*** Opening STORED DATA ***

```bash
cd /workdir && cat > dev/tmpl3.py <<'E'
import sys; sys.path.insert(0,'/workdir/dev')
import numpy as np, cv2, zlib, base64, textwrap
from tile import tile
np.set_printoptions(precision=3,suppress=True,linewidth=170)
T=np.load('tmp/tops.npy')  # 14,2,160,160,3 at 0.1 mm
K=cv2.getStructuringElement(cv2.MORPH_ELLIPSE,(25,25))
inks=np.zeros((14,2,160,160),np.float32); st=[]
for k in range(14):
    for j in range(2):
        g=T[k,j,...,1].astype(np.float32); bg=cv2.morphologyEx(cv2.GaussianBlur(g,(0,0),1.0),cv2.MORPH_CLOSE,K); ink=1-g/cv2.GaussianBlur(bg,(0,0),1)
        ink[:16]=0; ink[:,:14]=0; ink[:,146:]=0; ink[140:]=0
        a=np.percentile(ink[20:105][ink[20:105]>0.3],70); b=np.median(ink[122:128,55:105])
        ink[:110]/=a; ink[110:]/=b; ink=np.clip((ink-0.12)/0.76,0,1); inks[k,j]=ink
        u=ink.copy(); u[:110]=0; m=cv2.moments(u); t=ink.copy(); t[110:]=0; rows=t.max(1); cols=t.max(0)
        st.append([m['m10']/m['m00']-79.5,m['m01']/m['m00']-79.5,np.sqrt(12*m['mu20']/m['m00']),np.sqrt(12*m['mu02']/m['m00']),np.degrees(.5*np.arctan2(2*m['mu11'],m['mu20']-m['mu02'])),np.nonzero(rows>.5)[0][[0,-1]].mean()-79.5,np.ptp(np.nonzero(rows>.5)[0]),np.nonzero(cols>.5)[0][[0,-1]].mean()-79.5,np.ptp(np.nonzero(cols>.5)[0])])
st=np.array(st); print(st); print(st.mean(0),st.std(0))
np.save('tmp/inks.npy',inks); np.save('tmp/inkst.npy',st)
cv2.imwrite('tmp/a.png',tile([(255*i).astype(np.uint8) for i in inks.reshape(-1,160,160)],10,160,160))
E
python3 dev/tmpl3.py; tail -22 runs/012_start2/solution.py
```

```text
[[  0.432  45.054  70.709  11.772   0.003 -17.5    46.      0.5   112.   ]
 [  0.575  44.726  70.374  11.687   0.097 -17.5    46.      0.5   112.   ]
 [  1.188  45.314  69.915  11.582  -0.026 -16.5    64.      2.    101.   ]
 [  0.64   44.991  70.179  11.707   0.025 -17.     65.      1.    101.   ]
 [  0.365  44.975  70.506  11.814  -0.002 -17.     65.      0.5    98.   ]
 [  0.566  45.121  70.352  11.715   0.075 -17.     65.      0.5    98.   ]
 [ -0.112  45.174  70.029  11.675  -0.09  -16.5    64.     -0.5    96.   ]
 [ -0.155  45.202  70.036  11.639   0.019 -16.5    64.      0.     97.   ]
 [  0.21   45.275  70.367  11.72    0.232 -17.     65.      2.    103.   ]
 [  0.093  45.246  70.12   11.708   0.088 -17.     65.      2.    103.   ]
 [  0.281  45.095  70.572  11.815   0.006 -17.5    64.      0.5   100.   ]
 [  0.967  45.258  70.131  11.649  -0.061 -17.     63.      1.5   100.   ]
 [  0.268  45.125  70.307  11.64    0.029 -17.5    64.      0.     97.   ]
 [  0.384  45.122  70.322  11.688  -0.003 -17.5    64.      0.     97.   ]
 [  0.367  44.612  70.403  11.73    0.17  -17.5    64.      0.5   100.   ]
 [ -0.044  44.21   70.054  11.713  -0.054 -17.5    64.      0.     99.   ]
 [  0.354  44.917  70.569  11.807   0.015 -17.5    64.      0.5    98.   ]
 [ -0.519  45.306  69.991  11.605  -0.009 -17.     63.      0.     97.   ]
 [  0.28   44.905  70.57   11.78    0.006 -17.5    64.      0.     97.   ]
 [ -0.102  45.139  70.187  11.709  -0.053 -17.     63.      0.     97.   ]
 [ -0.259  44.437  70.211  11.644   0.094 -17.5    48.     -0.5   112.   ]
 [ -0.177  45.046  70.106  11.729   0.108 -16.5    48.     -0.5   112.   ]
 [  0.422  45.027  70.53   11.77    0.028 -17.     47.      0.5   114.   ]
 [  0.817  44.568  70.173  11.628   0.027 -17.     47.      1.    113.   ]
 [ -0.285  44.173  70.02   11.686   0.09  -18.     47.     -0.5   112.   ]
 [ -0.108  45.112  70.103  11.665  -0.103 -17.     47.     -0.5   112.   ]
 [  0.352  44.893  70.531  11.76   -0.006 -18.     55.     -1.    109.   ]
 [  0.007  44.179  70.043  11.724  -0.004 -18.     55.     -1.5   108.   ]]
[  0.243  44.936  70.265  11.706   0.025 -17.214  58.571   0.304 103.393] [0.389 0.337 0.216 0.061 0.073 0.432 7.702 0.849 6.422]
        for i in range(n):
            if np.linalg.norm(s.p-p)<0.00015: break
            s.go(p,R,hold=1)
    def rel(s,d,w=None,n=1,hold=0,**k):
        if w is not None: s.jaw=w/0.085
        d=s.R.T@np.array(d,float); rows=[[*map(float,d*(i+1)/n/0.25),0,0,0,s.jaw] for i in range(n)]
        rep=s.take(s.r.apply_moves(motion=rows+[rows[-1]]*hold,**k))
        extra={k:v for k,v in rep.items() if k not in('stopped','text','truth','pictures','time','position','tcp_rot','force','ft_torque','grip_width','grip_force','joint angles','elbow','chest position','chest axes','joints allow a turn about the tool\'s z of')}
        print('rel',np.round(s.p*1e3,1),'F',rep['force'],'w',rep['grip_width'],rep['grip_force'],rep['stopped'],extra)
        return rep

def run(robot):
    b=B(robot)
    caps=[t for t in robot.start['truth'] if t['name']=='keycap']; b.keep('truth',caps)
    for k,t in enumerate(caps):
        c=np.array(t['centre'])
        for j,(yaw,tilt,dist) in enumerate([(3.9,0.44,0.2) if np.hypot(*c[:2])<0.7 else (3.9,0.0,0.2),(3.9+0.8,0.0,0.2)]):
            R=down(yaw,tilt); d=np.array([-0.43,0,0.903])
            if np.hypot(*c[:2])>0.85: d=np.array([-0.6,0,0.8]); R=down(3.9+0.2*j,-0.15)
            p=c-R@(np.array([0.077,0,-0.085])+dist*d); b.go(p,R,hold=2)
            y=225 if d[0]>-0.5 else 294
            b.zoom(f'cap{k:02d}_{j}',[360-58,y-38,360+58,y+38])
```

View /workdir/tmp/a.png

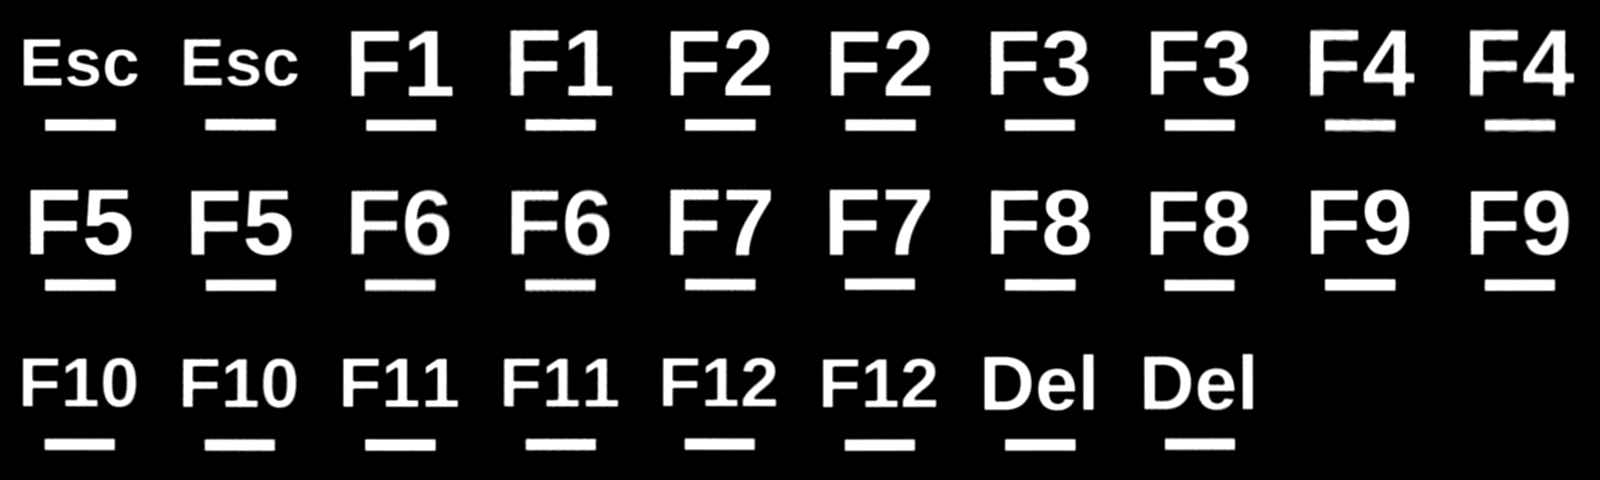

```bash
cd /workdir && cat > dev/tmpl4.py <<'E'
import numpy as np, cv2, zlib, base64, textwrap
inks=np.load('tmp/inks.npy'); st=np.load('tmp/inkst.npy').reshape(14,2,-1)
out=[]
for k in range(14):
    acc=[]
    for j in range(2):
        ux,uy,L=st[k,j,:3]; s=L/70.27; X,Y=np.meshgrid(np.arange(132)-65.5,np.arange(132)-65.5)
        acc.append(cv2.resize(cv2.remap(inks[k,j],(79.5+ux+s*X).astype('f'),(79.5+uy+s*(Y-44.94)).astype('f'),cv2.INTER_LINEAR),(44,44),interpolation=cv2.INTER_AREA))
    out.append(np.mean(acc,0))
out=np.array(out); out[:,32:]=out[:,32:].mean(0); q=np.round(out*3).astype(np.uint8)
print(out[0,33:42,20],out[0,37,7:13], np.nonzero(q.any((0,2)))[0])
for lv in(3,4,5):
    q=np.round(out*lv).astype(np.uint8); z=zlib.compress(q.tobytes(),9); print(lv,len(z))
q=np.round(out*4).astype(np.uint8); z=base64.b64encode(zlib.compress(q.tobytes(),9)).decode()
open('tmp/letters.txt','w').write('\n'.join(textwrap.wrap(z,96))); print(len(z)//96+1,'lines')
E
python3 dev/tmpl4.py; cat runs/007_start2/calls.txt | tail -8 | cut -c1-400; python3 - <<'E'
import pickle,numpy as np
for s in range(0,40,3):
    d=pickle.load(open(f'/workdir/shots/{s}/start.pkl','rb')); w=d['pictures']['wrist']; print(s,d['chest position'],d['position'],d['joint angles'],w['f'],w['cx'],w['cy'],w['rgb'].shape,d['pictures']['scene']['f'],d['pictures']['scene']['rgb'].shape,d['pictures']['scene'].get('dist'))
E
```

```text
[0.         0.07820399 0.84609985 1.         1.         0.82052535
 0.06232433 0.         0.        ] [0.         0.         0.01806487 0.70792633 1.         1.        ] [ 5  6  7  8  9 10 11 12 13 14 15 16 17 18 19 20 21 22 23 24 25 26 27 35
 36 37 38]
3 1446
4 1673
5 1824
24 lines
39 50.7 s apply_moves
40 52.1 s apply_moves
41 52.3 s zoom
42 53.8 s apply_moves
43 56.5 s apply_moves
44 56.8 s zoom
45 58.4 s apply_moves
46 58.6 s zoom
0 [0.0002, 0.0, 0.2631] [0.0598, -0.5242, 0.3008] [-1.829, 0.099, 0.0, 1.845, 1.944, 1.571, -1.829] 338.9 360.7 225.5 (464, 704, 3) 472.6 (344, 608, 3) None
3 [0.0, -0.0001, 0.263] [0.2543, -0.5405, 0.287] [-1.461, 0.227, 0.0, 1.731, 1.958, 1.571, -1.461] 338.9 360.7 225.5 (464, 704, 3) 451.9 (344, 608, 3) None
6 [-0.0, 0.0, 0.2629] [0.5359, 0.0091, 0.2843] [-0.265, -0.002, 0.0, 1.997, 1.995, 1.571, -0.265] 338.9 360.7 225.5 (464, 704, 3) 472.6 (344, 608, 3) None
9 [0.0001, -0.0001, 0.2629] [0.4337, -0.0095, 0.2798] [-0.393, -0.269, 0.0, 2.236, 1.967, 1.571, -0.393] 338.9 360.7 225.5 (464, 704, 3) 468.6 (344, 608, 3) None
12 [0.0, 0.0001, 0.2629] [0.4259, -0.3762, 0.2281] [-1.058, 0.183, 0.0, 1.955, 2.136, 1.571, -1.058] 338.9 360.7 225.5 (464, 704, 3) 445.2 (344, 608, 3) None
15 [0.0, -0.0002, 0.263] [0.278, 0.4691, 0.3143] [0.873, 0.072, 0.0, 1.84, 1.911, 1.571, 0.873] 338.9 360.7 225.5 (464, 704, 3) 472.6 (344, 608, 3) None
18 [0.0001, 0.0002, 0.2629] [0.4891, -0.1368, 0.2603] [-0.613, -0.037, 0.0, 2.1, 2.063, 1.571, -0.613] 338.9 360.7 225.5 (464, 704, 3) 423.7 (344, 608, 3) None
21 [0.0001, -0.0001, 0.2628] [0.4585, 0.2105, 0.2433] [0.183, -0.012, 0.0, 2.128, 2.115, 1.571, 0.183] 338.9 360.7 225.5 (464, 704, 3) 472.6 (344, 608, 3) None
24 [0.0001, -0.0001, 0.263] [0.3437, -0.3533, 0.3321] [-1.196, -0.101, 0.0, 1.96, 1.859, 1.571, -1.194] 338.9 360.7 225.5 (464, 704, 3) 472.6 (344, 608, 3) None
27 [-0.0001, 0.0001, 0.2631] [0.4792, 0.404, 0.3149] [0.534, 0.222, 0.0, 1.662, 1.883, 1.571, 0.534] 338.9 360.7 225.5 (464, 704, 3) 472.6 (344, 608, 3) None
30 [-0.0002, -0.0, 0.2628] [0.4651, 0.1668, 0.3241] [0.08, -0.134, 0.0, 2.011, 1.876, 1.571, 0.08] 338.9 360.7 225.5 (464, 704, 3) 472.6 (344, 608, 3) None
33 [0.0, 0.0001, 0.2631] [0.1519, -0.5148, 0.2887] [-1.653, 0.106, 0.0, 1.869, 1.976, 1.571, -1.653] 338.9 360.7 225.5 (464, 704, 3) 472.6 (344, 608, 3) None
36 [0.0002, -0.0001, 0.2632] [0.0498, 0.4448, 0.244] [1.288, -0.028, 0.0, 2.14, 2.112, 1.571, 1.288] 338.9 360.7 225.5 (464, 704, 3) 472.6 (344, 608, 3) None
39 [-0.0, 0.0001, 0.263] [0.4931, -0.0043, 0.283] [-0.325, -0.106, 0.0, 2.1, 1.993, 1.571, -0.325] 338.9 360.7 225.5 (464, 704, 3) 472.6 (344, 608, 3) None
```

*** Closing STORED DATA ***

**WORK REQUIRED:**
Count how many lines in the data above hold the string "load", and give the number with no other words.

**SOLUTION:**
3